Throngs of tourists and shoppers strolled in and out of Christmas on The Strand in the island’s downtown on Friday, the traditional beginning of the holiday season for area businesses.

While the weekend of Dickens on the Strand, Galveston’s annual holiday festival in early December, has historically been the busiest weekend for island businesses, Black Friday is quickly becoming its equal, said Ginger Herter, co-owner of Strand Brass and Christmas on The Strand, 2115 Strand.

“We’ve been trying to eat lunch for three hours now,” she said.

The day after Thanksgiving is called Black Friday because that’s traditionally when holiday shoppers pushed retail sales into the black, into profit, although the day has become less the bonanza in recent years as shopping habits have changed, industry observers have reported.

Nationwide, businesses have decried the growth of online shopping leading to fewer in-store shoppers, but local business owners said they haven’t experienced the same trend.

Businesses throughout Galveston County spent Friday hosting crowds of shoppers trying to shop locally while also preparing for the rest of the weekend, which will include Small Business Saturday.

“The holiday season has steadily grown for us each year except for the year after Hurricane Ike,” said Wendy Morgan, who is an owner of The Admiralty at 2221 Strand.

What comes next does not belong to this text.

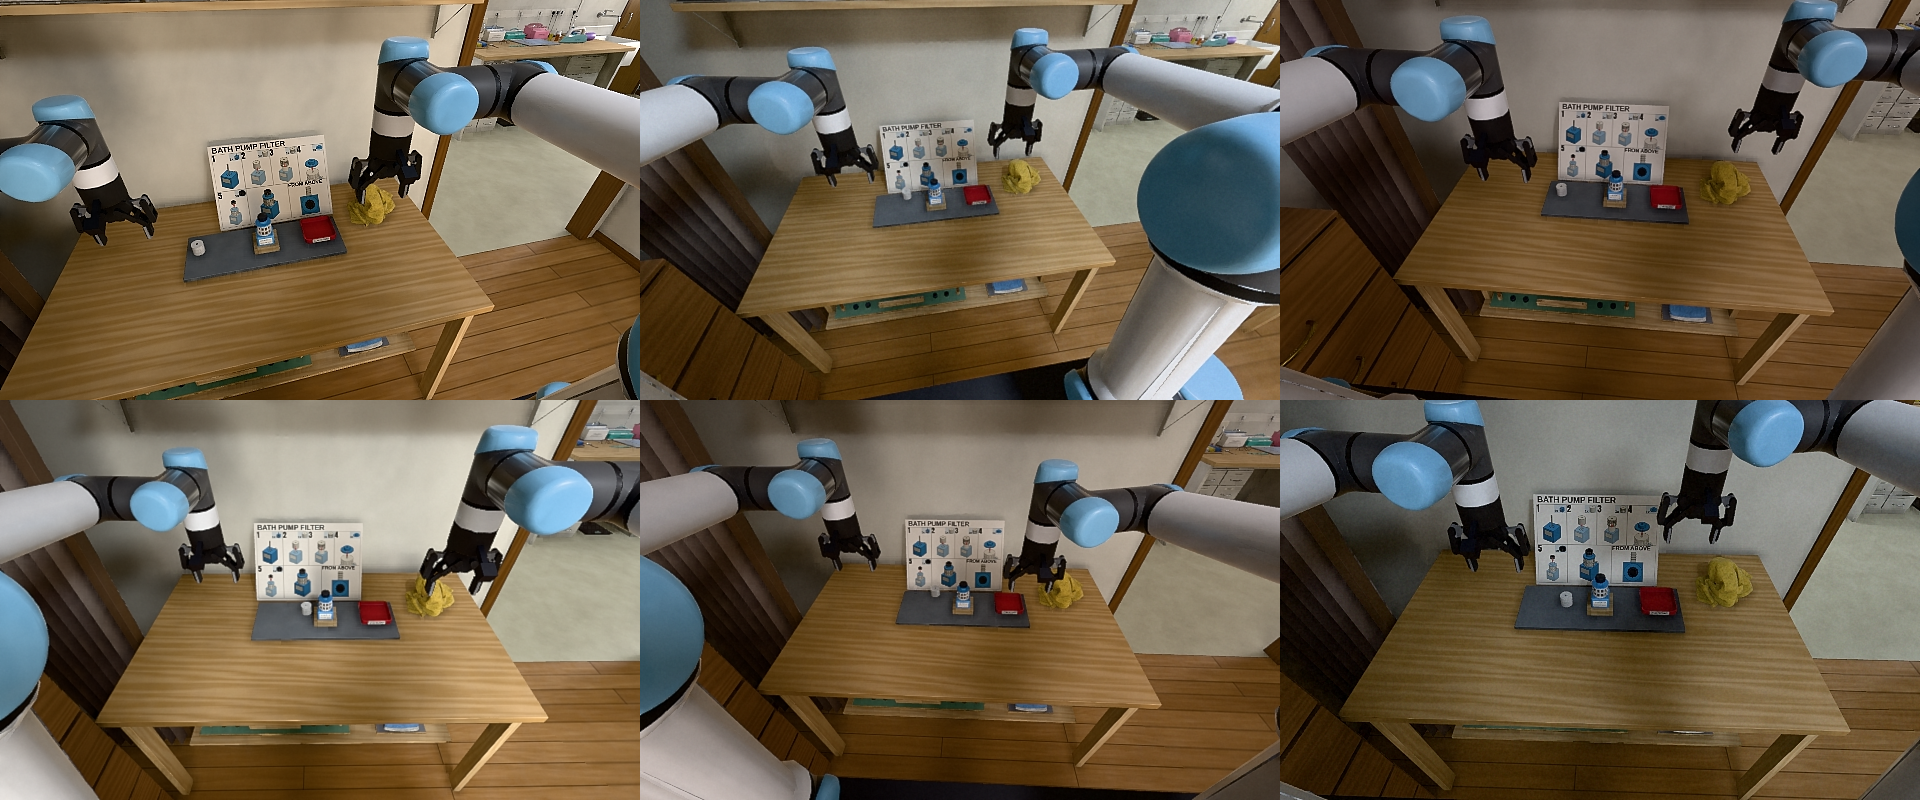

Throughout Galveston County, businesses spent the days before Thanksgiving decorating and setting up to serve the dozens of holiday shoppers they expected in the weeks leading up to Christmas.

Sandra Kelly and her daughter, Melissa Kelly, who own Strawberry Hill Unique Upcycling Boutique in League City, helped sponsor a pop-up Christmas market to spur shoppers in Galveston County’s biggest city.

The market is a combination of local artists and crafters, Sandra Kelly said.

“Of course, more people are shopping during the holidays so we have a broader exposure,” she said. “Those customers that shop with us during the Christmas season come back and become loyal customers throughout the year.”

About 20 percent of Strawberry Hill’s bottom line comes during the holiday season, which runs from the fall through Christmas, Sandra Kelly said.

Other business owners agreed with the 20 percent figure.

Sarah Moore Click, the owner of Surf Styles at 2119 Strand in Galveston, went into the store Thanksgiving Day to do some setting up and ended up helping a big group of shoppers for several hours, she said.

“People are going to be here as tourists,” she said. “That’s why businesses have to decorate and be festive — to give people a reason to step into the store.”

After all of the unexpected shoppers Thursday, Click said she planned to open on Thanksgiving officially in 2019.

More than 164 million people are expected to shop this year over the five days beginning with Thanksgiving, according to a survey by the National Retail Federation.

But that number includes those who are planning to do their holiday shopping online, according to the survey.

The shoppers will spend between $717.5 million and $720 million during November and December this year, up from about $687.9 million in 2017, according to the National Retail Federation.